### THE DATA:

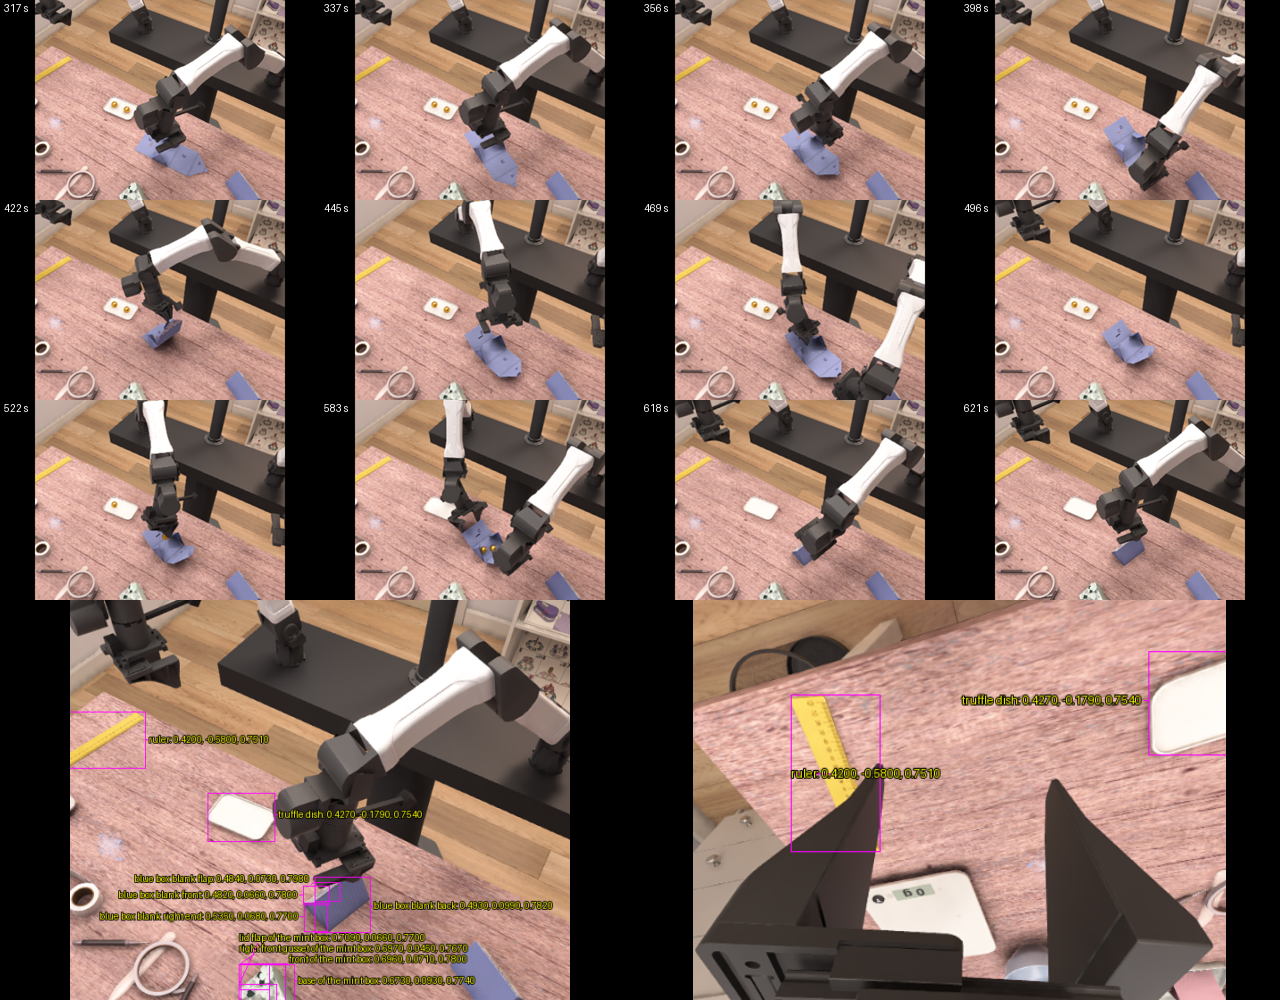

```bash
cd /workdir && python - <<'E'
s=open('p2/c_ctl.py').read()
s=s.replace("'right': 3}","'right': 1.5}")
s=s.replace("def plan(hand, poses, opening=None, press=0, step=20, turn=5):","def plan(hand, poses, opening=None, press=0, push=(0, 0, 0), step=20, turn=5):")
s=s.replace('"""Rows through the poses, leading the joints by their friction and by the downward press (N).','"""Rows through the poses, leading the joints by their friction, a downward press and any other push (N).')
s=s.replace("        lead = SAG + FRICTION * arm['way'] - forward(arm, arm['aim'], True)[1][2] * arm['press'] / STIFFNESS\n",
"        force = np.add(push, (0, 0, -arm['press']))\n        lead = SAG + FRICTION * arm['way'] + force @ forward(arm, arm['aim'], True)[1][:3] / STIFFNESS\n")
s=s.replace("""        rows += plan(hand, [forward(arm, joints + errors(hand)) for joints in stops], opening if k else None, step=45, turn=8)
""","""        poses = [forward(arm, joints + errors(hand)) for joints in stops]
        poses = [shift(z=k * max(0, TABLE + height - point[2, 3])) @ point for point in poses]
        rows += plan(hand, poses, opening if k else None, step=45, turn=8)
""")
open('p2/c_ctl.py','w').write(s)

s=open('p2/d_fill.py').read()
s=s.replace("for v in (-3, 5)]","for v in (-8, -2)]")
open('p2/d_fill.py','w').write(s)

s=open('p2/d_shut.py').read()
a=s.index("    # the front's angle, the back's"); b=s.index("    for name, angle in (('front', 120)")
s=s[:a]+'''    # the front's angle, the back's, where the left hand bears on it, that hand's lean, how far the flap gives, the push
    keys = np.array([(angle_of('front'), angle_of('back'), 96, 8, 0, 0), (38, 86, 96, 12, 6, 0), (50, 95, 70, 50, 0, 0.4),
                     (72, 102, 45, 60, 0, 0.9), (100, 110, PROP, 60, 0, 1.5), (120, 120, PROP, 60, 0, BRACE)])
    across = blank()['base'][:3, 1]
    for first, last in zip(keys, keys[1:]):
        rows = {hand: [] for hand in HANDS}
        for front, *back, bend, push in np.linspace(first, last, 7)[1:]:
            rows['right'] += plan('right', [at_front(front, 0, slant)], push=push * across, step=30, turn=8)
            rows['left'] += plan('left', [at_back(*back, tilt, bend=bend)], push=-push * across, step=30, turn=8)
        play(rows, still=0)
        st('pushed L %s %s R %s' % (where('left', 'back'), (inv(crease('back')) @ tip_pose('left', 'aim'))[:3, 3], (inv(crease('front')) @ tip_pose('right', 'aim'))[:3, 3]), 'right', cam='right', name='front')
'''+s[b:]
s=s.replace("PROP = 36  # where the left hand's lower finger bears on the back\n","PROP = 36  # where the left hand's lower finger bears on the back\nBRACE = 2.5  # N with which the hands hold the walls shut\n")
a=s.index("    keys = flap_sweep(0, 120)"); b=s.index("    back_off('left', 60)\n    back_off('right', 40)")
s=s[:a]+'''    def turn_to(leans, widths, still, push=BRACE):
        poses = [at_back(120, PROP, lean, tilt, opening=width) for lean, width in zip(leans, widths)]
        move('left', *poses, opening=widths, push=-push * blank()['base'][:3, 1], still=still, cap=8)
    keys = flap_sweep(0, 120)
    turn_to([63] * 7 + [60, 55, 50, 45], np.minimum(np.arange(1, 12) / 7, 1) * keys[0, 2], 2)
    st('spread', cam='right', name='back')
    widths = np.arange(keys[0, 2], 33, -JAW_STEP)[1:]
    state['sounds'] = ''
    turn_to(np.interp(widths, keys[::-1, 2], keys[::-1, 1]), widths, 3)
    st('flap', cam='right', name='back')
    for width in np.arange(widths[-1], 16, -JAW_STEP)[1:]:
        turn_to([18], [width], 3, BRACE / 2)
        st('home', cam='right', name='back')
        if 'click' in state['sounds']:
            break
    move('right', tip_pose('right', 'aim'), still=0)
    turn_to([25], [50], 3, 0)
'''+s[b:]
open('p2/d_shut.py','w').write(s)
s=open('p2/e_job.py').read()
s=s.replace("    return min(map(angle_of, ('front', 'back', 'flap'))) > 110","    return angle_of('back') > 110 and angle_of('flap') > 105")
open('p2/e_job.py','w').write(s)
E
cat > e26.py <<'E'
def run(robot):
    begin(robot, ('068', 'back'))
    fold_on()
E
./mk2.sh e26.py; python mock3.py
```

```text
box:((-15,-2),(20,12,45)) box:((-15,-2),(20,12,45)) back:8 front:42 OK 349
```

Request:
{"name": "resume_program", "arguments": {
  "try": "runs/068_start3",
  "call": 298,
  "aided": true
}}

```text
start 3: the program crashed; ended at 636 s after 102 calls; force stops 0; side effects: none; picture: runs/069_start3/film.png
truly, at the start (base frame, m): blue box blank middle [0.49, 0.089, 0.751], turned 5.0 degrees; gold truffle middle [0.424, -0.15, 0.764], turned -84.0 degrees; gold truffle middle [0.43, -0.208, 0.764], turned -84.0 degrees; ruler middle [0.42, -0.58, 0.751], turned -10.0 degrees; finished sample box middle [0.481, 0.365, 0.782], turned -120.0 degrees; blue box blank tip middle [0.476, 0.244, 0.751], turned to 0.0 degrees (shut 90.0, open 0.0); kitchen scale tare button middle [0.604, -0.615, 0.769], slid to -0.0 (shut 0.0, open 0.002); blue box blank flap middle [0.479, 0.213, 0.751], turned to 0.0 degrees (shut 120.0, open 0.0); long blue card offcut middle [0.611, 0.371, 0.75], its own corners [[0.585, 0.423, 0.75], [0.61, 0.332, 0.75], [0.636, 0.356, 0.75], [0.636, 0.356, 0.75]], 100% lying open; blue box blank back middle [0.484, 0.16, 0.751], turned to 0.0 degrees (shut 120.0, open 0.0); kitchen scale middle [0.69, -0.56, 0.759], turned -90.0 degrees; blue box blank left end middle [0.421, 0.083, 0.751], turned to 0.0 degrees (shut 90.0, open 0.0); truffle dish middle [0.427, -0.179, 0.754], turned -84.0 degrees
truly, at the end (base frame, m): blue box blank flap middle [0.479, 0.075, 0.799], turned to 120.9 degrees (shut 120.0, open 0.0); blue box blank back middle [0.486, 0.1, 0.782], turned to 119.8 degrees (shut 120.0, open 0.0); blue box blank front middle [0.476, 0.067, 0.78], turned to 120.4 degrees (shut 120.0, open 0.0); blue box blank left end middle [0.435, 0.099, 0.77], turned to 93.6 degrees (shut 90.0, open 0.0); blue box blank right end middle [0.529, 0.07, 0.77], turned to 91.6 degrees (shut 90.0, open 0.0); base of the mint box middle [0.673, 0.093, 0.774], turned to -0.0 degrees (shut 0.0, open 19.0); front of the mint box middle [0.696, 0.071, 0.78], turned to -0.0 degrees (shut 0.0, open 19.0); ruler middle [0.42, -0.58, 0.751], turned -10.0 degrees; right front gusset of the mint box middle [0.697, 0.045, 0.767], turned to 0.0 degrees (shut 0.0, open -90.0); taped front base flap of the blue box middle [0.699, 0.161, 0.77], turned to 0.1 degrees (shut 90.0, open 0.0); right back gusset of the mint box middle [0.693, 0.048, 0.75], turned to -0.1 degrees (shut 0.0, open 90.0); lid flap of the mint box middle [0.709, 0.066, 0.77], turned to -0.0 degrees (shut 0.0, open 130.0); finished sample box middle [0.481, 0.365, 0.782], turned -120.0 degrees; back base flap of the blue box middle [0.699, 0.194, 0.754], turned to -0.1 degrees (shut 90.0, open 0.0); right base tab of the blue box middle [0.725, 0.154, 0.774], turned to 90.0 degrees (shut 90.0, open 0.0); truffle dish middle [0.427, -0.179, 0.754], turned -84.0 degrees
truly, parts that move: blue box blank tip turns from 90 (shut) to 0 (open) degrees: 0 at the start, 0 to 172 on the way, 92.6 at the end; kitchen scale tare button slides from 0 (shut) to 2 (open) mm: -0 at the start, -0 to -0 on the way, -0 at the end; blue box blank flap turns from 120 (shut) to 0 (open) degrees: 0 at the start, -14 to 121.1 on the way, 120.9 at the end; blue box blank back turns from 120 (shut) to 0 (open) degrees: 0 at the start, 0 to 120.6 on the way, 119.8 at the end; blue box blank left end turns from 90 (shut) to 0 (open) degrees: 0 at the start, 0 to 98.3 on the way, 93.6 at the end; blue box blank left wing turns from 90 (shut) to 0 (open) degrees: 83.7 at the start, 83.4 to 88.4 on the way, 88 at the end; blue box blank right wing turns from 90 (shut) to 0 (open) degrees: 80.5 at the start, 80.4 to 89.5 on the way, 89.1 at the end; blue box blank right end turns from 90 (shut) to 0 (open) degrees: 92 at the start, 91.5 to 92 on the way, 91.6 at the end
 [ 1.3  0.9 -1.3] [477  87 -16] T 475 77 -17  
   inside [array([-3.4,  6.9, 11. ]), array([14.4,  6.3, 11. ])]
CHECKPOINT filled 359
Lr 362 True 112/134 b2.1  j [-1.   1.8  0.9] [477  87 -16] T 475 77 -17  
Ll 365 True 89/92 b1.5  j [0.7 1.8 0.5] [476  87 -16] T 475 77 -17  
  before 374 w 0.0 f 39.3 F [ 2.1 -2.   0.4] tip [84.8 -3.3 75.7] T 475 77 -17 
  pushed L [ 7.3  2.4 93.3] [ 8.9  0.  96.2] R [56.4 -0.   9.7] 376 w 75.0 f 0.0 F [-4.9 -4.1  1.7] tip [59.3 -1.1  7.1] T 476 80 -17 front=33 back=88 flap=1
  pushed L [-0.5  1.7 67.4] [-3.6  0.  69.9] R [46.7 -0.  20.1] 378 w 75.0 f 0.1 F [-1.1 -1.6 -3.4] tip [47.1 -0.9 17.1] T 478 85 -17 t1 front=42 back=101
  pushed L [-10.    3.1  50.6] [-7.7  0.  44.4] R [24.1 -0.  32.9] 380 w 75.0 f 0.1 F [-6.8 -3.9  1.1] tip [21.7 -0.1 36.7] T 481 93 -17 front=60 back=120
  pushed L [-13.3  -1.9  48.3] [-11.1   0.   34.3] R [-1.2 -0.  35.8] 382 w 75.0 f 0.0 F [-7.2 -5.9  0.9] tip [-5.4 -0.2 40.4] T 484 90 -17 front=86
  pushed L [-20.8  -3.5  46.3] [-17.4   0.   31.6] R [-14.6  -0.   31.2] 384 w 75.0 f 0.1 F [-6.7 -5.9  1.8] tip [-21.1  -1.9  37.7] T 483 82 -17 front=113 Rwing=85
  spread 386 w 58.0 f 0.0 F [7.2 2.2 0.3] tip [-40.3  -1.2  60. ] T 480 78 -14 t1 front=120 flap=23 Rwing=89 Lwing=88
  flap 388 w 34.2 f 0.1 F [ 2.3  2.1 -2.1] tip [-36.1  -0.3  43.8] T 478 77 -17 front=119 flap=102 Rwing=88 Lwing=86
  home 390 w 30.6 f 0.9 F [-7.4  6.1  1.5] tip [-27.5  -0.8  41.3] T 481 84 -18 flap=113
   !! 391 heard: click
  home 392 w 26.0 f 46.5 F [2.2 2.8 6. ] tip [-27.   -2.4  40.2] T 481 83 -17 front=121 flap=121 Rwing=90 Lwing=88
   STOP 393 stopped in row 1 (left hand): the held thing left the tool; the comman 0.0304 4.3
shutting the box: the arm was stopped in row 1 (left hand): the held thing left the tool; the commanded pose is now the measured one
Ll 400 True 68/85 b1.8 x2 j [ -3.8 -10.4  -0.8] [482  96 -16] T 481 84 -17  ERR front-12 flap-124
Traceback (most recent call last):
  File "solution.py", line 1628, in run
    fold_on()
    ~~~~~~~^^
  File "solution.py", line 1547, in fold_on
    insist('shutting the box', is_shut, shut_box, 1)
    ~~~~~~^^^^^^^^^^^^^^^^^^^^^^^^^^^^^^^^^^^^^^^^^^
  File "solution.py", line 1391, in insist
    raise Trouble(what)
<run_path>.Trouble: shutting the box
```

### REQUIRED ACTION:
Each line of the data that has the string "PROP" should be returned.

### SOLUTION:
                     (72, 102, 45, 60, 0, 0.9), (100, 110, PROP, 60, 0, 1.5), (120, 120, PROP, 60, 0, BRACE)])
s=s.replace("PROP = 36  # where the left hand's lower finger bears on the back\n","PROP = 36  # where the left hand's lower finger bears on the back\nBRACE = 2.5  # N with which the hands hold the walls shut\n")
        poses = [at_back(120, PROP, lean, tilt, opening=width) for lean, width in zip(leans, widths)]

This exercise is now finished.